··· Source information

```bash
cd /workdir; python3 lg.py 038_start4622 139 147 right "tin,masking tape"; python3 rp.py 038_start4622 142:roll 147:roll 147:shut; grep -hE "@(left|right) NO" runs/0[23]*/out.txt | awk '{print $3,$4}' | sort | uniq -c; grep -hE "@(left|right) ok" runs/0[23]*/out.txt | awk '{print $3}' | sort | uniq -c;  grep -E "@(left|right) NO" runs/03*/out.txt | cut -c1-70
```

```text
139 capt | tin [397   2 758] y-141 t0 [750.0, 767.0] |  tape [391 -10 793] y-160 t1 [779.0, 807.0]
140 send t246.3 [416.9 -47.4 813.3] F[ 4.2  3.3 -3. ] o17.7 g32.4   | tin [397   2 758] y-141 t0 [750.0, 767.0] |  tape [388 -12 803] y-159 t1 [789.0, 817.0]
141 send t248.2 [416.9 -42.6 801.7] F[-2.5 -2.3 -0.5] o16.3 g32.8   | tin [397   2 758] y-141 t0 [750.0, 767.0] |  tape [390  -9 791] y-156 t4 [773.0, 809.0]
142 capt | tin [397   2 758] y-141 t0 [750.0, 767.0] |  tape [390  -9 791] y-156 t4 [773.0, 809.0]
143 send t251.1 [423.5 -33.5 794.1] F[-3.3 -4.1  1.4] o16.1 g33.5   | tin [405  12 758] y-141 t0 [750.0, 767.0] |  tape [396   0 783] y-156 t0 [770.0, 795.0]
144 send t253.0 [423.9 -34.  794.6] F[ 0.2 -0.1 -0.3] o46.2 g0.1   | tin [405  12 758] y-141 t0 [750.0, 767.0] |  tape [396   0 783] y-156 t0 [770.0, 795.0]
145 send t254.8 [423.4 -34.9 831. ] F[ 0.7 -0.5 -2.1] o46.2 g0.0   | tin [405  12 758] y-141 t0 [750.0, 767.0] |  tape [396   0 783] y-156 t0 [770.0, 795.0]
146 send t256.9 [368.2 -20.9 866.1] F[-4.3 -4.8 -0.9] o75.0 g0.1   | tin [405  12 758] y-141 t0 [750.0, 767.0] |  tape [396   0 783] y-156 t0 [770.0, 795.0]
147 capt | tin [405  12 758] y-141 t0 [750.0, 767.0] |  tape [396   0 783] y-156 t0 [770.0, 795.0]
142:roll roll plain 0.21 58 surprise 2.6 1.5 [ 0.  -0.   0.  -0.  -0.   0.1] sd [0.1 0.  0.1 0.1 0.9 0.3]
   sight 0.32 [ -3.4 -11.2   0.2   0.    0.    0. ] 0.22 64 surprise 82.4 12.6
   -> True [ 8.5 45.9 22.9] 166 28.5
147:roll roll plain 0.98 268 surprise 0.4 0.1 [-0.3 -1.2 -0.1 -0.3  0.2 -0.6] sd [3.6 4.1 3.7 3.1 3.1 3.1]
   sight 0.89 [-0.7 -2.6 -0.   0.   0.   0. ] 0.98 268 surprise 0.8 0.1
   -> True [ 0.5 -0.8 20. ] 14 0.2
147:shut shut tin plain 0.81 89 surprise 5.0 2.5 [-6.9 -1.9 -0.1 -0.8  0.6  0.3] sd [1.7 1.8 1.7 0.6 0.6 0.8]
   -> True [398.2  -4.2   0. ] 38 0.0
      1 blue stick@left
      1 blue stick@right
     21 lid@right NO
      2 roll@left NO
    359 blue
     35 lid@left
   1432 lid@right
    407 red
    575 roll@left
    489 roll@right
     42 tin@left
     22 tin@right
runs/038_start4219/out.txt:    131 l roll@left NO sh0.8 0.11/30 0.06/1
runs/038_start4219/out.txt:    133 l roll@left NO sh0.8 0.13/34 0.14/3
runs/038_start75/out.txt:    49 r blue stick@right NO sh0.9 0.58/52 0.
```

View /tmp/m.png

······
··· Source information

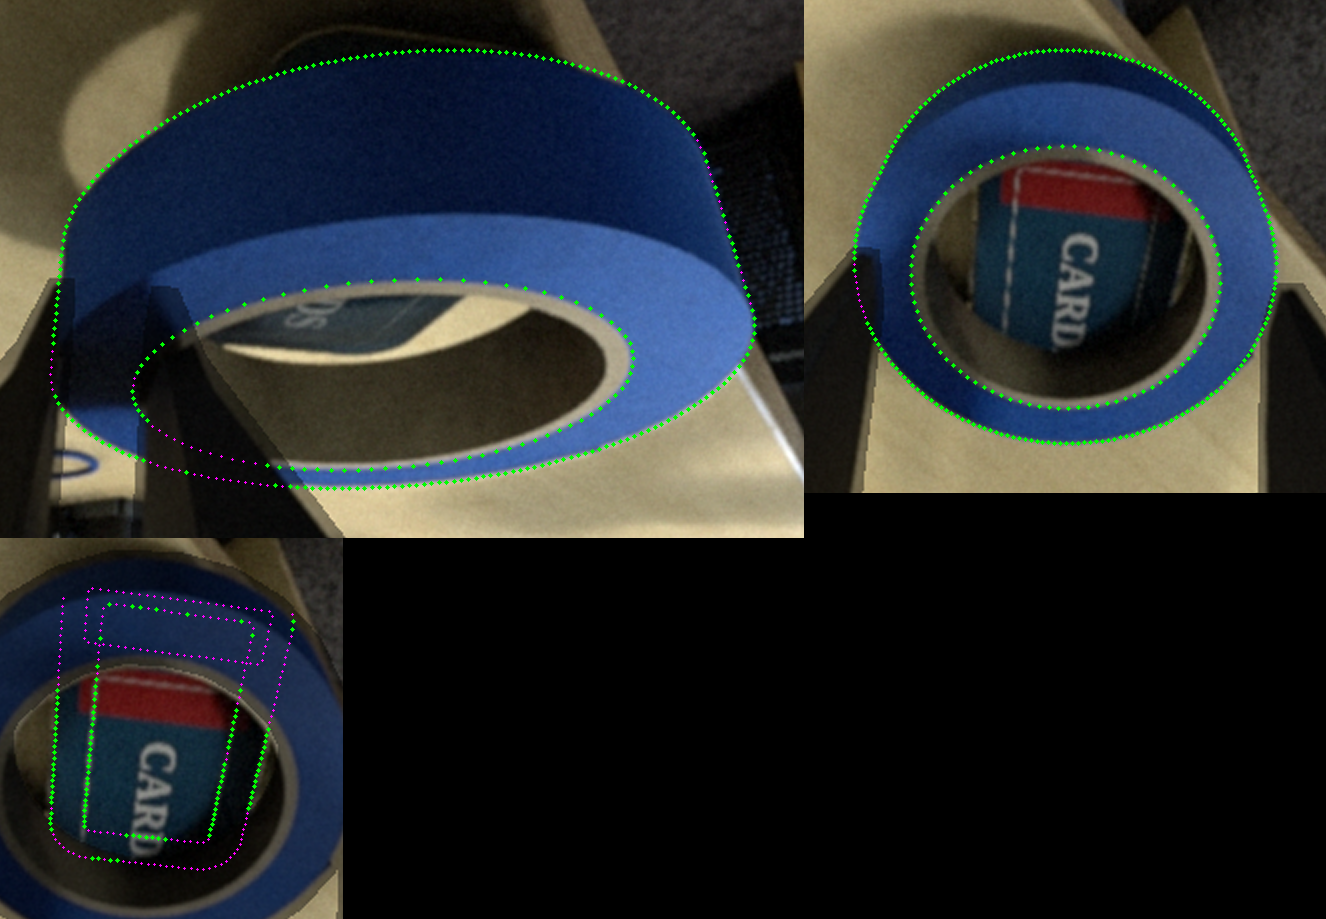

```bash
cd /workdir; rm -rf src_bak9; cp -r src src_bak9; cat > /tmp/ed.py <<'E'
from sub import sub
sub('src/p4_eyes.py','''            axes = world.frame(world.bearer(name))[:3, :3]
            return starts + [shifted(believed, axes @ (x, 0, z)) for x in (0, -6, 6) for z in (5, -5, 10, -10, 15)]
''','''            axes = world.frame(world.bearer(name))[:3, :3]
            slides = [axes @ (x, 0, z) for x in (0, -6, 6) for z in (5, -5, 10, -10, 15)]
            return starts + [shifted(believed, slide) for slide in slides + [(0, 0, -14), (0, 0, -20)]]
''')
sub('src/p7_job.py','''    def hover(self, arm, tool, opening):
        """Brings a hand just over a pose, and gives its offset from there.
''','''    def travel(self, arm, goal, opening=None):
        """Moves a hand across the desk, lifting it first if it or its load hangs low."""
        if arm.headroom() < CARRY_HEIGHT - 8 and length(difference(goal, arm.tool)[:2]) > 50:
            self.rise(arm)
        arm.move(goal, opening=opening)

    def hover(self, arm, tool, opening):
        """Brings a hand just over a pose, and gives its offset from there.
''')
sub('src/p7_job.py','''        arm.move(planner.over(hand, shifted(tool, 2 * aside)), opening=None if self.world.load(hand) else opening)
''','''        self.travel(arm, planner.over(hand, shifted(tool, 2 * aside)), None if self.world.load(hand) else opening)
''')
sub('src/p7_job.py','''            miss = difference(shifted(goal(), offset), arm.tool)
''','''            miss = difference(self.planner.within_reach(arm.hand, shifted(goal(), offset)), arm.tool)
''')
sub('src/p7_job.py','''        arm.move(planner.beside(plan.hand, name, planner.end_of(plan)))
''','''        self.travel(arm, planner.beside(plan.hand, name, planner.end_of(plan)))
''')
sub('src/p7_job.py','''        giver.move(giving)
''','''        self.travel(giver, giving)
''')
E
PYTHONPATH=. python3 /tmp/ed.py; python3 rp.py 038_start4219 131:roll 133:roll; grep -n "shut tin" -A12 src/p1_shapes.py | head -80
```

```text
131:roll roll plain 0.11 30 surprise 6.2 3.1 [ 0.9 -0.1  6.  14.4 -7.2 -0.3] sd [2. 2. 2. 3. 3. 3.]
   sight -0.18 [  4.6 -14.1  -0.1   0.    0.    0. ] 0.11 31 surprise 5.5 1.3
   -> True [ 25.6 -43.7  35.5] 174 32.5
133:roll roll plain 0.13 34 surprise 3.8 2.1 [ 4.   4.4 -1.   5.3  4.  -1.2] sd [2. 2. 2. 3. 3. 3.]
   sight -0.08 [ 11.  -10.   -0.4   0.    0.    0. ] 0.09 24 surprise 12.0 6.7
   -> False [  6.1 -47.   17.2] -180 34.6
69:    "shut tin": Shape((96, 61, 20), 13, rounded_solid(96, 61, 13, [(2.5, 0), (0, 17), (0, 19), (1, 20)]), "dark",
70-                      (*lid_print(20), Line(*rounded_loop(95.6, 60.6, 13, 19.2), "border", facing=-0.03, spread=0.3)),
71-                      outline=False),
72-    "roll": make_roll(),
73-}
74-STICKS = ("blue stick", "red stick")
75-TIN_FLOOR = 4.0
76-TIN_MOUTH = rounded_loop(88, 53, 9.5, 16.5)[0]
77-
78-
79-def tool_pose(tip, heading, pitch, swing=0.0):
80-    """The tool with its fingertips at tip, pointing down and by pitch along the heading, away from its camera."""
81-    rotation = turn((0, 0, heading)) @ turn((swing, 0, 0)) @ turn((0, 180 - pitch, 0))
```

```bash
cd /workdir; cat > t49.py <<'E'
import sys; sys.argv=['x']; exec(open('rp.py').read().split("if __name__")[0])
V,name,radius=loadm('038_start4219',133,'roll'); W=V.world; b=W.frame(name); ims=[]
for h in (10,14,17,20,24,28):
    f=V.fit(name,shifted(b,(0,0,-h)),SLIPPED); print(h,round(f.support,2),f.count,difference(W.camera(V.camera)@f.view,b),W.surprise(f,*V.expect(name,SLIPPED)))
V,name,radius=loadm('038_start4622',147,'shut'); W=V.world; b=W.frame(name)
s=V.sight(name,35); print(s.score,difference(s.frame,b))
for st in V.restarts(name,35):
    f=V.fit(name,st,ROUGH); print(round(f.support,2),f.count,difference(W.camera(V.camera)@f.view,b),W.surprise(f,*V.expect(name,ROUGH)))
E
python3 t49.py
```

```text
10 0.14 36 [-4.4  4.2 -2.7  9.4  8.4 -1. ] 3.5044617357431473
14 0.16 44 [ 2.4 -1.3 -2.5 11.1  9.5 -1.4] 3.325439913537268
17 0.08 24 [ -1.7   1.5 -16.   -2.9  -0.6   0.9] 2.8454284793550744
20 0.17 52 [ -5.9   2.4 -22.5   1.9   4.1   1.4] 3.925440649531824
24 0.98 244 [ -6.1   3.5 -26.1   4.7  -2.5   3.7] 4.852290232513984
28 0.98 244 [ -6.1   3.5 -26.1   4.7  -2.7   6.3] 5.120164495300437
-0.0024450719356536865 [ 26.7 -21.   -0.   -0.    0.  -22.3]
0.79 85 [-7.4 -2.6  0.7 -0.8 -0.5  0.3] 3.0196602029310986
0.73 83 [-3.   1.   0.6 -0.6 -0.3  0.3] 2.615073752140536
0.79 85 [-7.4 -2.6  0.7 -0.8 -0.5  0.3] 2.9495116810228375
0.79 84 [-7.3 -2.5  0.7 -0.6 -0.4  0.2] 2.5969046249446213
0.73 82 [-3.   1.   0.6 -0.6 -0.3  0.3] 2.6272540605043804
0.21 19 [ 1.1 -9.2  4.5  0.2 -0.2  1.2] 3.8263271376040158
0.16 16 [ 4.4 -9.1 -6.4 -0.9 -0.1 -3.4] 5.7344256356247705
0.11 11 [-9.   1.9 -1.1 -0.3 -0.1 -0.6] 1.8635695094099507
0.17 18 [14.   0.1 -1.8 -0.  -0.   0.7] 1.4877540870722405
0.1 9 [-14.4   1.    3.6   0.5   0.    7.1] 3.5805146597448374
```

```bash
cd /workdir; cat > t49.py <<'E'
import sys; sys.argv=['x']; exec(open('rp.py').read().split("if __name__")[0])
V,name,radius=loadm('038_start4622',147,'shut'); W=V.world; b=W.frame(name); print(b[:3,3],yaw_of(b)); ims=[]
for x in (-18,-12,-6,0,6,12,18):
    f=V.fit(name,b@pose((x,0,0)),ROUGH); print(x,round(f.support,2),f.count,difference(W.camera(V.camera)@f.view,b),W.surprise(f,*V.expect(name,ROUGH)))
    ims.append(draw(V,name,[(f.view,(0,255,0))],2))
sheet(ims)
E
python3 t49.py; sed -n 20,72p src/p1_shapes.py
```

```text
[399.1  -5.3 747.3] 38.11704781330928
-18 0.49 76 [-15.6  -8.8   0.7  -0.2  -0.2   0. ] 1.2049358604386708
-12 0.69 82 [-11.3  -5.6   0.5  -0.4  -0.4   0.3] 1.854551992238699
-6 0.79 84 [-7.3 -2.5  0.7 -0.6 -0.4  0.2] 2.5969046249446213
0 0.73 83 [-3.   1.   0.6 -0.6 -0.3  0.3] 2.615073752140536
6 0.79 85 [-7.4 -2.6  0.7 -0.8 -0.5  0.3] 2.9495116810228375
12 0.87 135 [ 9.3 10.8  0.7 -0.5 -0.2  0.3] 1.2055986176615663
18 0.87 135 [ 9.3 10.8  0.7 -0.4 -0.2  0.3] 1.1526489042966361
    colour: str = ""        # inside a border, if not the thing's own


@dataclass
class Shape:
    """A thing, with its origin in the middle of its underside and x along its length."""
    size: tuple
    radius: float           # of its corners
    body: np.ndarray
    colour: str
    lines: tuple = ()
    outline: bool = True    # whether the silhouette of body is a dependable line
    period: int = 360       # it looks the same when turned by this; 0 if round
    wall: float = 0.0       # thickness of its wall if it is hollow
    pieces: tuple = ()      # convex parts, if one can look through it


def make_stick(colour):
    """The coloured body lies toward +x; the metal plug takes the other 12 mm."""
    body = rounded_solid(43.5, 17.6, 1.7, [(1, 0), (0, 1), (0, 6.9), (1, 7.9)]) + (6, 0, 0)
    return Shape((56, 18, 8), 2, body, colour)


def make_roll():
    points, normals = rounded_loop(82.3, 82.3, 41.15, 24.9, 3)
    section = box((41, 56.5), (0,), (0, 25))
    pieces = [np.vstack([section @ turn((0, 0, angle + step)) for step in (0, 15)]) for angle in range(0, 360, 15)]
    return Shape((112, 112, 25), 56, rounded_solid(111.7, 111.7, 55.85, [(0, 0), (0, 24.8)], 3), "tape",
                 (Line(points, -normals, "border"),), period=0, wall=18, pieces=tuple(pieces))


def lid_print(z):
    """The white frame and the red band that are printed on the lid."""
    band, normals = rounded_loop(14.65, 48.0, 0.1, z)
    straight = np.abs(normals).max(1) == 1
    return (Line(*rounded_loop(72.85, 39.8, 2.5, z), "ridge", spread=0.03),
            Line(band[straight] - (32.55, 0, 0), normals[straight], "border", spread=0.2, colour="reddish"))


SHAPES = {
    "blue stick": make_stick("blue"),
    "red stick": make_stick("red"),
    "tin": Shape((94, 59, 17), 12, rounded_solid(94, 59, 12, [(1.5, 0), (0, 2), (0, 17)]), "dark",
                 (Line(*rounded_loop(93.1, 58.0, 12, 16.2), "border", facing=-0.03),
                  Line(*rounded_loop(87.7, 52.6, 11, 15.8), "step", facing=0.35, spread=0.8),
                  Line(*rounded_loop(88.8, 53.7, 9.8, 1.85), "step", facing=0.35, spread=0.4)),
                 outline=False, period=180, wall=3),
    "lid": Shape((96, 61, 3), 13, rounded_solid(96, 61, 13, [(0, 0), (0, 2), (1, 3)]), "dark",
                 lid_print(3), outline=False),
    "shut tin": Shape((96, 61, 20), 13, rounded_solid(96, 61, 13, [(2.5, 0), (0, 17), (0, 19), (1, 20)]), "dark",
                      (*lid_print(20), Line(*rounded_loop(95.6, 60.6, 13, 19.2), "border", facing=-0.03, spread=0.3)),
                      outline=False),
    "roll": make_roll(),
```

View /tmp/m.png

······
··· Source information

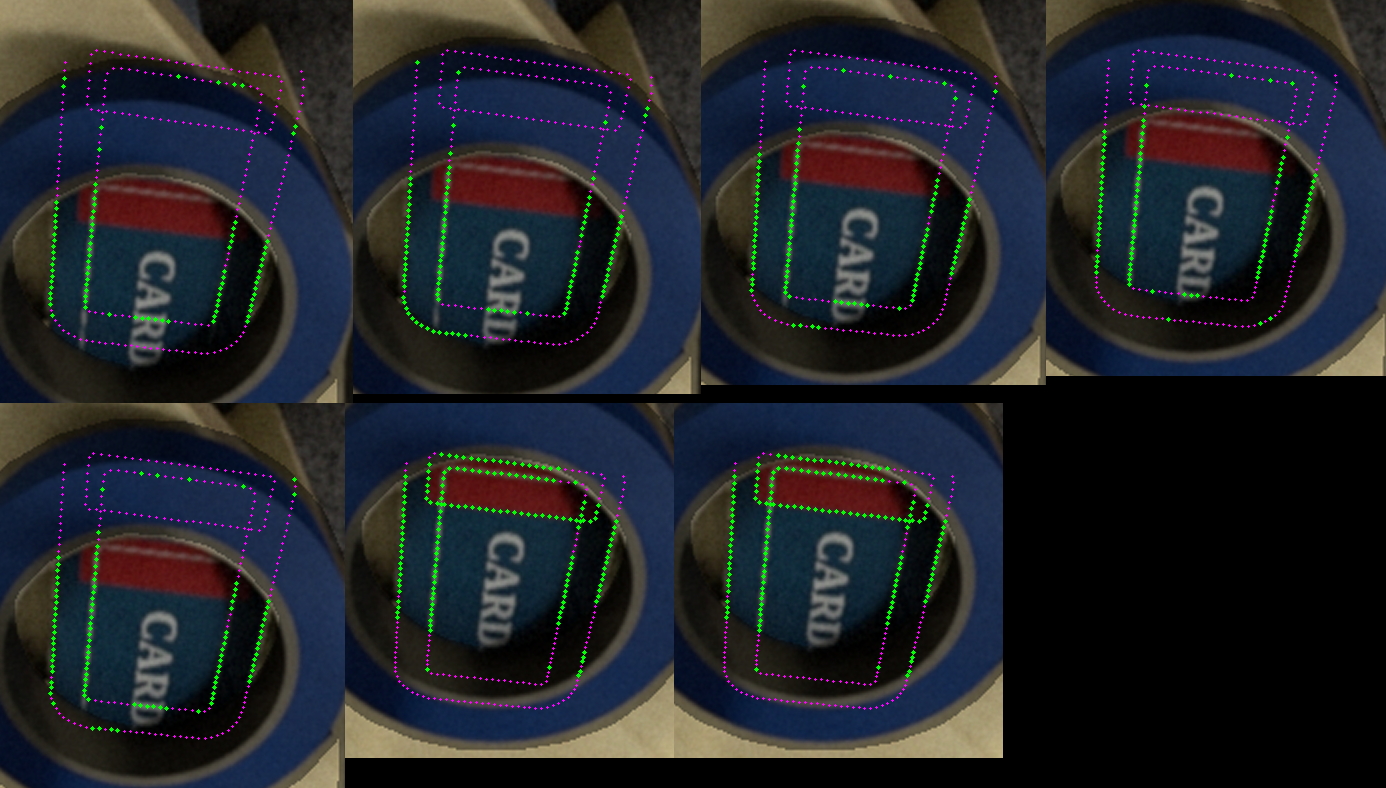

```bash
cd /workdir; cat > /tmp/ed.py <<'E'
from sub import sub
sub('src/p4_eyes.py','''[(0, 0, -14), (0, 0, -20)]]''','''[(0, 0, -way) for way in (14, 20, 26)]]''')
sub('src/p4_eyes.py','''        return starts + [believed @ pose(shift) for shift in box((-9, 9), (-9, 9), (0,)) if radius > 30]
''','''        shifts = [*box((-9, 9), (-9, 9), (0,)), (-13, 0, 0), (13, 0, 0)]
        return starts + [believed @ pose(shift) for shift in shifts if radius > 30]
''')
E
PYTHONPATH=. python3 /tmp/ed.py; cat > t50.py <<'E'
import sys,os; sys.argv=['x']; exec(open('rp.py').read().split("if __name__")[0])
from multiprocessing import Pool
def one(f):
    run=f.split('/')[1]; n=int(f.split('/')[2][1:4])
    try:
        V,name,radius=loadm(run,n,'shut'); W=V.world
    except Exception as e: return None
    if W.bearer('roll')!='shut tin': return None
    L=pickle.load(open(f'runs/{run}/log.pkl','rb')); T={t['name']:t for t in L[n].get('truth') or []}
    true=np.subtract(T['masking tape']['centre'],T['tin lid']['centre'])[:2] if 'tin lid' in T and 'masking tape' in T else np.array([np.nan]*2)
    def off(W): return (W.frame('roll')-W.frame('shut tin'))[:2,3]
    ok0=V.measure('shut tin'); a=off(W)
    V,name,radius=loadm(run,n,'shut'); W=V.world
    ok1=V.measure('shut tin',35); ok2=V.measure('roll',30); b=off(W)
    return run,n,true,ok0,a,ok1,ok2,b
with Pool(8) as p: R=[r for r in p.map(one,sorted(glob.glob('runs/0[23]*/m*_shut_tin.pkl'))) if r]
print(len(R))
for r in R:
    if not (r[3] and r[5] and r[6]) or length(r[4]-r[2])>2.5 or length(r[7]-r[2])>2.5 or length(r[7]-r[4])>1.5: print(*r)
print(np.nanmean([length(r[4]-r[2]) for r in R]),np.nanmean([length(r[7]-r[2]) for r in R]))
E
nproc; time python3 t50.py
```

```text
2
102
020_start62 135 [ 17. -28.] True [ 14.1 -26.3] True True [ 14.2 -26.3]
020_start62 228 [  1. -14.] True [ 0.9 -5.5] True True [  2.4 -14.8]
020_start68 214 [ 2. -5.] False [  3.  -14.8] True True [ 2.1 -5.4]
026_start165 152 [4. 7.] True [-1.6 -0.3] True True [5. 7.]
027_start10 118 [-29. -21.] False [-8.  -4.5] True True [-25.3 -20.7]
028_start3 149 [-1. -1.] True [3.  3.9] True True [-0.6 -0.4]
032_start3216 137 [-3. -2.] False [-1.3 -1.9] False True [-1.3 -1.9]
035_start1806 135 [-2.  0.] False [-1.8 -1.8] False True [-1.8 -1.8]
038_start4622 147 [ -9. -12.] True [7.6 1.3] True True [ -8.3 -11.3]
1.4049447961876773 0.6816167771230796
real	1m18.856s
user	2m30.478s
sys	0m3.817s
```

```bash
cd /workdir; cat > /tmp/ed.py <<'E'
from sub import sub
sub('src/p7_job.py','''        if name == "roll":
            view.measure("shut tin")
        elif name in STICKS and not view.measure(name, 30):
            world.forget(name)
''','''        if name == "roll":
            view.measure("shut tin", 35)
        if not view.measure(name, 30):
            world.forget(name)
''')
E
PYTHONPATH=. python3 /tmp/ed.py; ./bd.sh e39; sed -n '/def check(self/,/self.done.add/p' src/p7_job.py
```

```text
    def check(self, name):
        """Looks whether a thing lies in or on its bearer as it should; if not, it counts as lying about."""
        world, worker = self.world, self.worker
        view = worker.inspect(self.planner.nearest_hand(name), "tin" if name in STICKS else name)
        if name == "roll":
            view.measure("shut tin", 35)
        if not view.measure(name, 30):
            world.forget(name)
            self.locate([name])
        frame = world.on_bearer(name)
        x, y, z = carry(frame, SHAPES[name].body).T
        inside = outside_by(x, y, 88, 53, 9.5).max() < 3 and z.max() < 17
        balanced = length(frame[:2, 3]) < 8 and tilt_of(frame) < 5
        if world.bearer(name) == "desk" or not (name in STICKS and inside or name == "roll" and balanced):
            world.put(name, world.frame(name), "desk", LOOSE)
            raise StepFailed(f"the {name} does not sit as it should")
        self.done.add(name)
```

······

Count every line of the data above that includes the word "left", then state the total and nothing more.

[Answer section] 8